To surprise ourselves by accomplishing a great task for God requires commitment, and reliance on God’s Word. May God daily remind us that we really “can do all things through Christ who strengthens us.”
But first of all, we need an inspiring vision—maybe from a T-shirt!

Been There, Done That, I Understand

Back in my hotel bed after yet another productive time spent in the bathroom, I tried to remember when I last had such a severe case of diarrhea. Hmm, Indonesia a few years ago, I thought, and of course Brazil, nearly every work session in the Canela village.

I then started a mental conversation with Jesus, first asking Him to heal me and give me my strength back, and soon. I also reminded Him I was supposed to be in a suit and tie, giving a story packed speech that evening and every night that week before an audience of nicely dressed banquet guests who would be severely distracted if, in the middle of the speech, I had an accident or had to rush out to the nearest bathroom.

I was still mentally explaining my suffering to Him when the thought came, “Yes, I know.” And into my mind popped a vivid picture of Jesus grabbing some leaves and hurrying behind a boulder along the Jericho road to relieve Himself for the umptieth time while the disciples grinned knowingly.

Yes, the divine Jesus was also fully human and suffered the same problems we tend to suffer. “We don’t have a priest who is out of touch with our reality. He’s been through weakness and testing, experienced it all—all but the sin. . . . Though He was God’s Son, He learned trusting-obedience by what He suffered, just as we do” Hebrews 4:15, 5:8 (MSG).

Jesus2Meaning He was tempted to complain about being afflicted with infections and the resulting weaknesses especially when He was busy in ministry.

The next mental picture I got was of Jesus rejoining his disciples and laughing at his predicament.

I, however, was not laughing. I was not only tempted to complain, I did so, frequently, bitterly, and at length. I also claimed healing faithfully, but then doubted His willingness to instantly heal me since day after day nothing positive seemed to be happening. No, not a pretty picture.

It’s now a week later and after a five-day liquid diet, I’m happy to report my digestion is back on track. I’m thankful that there were no distracting accidents or interruptions during any of my five speeches although my presentations were noticeably weaker and less peppy.

I’m also thankful that I got a clearer view of the humanity of Jesus. He was not the thoroughly healthy figure in impeccably spotless white robes, wearing a halo and a devout expression so often pictured in paintings and biblical illustrations.

He looked and smelled a lot more like a Brazilian peasant farmer trudging back from his field to his village at sunset. Sweat stained shirt, dirt streaked pants, and feet the color of the soil they had been tramping since dawn.
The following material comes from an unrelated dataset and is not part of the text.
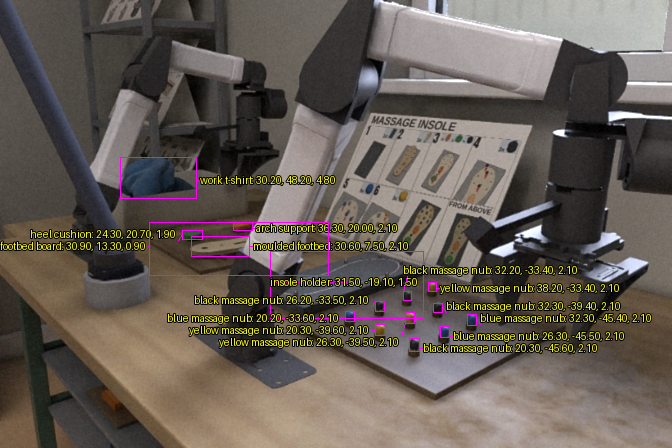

Jesus traveled and ministered out in the open air. He also lived there. He and His band of young men slept on the ground, the grass, or the sand many nights, close to the dirt and dust of the earth. That showed on their clothes. He had dirt under his fingernails, and in many other places. He was often dead tired, falling to sleep instantly and soundly even in a tossing boat during a storm.

You know how when you go camping for the weekend you tend to feel gritty and grunky, smelling of sweat and campfire smoke? Then, when you get home, one of the first things you do is have a shower and put on clean clothes, right? Now think of going camping without a tent, sleeping bag, pillow, propane stove, lamp, flashlight, or canned food, and hiking 15 miles a day, week after week for months. That’s what it was often like for Jesus and His band.

In comparison, my problem was a mere inconvenience. Instead of having to walk everywhere, I rode in a van. I slept in an impeccably clean hotel bed every night, and most afternoons, instead of in the sand off the side of the road. I had clean clothes, plenty of liquids, food, medicines, and  . . .

Oh, Lord, forgive my complaining!

Are you complaining about something today?
Jesus says to you, “Yes, I know, I’ve been there too.”